Thesis Advisor: Anthony Baughn

Year entered: 2013

Degrees received:
B.S., University of Wisconsin, LaCrosse, WI, 2010
M.S., Boston University ,Boston, MA, 2013

Honors and awards:

  • MICaB Student Service Award 2016
  • MICaB Student Rep 2016-present
  • 3 Minute Thesis People’s Choice Award 2016
  • Young Scientist Travel Award 2016
  • Mycobacteria Research Lab’s Outstanding Poster 2016


Research:
Mycobacterium tuberculosis, the causative agent of tuberculosis, is responsible for an estimated 1.5 million deaths annually. Although an effective treatment regimen exists, its implementation is challenging because it involves a minimum of six months of therapy with drugs that are associated with adverse reactions. These factors contribute to complications that have been implicated in the emergence of drug-resistant strains of M. tuberculosis. para-Aminosalicylic acid (PAS), is used to treat drug-resistant M. tuberculosis infections. PAS is thought to disrupt folate metabolism by inhibition of dihydrofolate reductase (DfrA), although the precise
mechanism for inhibition is still unresolved. We have shown that PAS is bioactivated to hydroxyl-dihydrofolate and which we found inhibits DfrA via a slow tight binding mechanism.

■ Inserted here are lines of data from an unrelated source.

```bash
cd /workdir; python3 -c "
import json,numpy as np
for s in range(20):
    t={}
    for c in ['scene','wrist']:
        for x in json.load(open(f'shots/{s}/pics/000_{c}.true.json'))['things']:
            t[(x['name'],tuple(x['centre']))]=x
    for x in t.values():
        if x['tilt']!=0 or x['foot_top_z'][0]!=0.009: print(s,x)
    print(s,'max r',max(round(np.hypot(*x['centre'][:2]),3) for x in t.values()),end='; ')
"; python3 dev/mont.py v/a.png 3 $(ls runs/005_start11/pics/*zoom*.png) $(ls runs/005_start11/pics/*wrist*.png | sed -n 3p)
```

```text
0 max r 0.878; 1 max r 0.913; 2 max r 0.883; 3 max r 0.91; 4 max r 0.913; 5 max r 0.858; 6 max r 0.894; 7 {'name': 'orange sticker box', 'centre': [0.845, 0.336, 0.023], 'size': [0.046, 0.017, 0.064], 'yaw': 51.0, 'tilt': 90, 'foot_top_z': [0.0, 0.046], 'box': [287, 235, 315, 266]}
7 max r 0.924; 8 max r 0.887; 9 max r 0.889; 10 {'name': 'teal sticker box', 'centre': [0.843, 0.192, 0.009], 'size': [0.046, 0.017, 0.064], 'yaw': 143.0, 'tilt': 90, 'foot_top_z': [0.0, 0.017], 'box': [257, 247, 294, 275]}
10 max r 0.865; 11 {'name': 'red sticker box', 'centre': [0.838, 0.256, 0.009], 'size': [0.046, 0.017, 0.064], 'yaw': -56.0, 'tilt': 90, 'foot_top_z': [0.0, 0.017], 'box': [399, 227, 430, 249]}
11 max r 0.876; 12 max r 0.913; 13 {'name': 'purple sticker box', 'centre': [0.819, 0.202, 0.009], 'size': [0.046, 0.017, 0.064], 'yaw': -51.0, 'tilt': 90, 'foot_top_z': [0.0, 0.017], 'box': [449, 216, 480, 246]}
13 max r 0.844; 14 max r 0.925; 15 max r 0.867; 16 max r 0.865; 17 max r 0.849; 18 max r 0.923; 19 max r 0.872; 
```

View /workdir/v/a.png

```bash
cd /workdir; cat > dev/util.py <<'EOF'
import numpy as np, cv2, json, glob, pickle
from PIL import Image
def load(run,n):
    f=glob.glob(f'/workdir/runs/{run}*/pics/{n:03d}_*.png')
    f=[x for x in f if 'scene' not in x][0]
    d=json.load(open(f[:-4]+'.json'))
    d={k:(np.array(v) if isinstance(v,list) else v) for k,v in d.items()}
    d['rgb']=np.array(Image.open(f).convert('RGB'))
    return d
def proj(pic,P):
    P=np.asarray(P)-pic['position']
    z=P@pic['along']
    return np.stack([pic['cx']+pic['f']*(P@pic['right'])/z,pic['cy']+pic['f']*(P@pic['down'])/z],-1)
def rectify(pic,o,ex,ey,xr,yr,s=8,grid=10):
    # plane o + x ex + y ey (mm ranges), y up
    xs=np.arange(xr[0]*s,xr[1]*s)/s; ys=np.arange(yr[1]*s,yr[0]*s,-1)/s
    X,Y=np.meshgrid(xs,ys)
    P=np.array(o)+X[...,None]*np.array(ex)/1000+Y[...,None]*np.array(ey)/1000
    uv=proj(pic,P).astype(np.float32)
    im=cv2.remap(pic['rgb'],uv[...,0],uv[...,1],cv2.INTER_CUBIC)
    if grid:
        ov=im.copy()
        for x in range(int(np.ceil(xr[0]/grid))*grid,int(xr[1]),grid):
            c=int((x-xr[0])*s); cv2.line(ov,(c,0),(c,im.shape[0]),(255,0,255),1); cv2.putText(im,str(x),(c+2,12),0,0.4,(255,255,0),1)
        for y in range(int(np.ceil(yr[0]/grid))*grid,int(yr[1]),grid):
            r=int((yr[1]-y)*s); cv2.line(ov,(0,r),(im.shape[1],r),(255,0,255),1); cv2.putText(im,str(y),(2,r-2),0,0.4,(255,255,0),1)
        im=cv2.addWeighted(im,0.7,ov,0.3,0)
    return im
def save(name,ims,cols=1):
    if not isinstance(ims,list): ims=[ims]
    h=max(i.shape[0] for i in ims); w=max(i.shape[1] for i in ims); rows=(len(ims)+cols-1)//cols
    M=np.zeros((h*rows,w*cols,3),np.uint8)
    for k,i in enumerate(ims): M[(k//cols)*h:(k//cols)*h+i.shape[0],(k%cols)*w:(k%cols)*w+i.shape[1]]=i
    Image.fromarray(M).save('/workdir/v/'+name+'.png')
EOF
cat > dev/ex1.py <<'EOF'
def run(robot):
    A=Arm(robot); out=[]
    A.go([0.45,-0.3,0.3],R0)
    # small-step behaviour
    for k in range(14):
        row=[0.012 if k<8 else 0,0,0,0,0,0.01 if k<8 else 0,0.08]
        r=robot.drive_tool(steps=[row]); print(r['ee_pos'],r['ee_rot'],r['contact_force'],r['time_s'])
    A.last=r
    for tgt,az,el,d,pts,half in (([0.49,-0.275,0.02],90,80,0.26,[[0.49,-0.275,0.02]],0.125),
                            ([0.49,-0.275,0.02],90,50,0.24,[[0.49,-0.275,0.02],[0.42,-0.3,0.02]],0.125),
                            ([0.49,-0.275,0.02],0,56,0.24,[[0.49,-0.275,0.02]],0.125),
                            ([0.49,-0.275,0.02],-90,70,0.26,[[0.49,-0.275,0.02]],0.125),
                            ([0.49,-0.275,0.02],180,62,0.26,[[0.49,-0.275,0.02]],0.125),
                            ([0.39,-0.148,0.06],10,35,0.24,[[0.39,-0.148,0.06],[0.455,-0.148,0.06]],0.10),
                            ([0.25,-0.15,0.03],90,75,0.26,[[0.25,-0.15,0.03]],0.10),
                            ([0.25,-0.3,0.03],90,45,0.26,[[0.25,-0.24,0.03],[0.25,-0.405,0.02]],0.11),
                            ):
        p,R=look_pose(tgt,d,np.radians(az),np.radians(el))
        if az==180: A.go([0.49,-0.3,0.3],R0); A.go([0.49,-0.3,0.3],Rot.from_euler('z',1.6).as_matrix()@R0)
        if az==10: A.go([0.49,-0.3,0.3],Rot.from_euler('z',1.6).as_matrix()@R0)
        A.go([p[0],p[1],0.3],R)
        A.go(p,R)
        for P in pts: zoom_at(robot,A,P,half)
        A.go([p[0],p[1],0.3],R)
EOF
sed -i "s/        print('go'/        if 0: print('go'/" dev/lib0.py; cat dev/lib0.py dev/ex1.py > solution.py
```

The ability of PAS to disrupt folate metabolism is supported by the identification of molecular resistance mechanisms associated with mutation of genes involved in folate metabolism, namely folC (encoding dihydrofolate synthase) and thyA (encoding a non-essential thymidylate synthase). The biochemical mechanism(s) that govern PAS resistance associated with these mutations is still unknown. We have shown that genes involved in para-aminobenzoic acid (PABA) synthesis are up-regulated in folC resistant mutants suggesting that increased PABA biosynthesis maybe the biochemical basis for FolC linked resistance. Elucidating the mechanisms that govern the biochemical susceptibility and resistance of M. tuberculosis to existing anti-tubercular agents will facilitate the discovery of new therapeutic approaches to shorten treatment times and counter drug-resistance.

Publications:

  • Minato, Y., Thiede, J., Kordus, S.L., McKlveen, E., Turman, B.J., and Baughn A. 2015. Mycobacterium tuberculosis folate metabolism and the mechanistic basis for para-aminosalicylic acid susceptibility and resistance. Antimicrobial Agents and Chemotherapy. 59:5097-106.
  • Thiede, J.M., S. L. Kordus, B. J. Turman, J. A. Buonomo ,C. C. Aldrich, Y. Minato and A. D. Baughn. 2016. Targeting intracellular p-aminobenzoic acid production potentiates the anti-tubercular action of antifolates. (Submitted).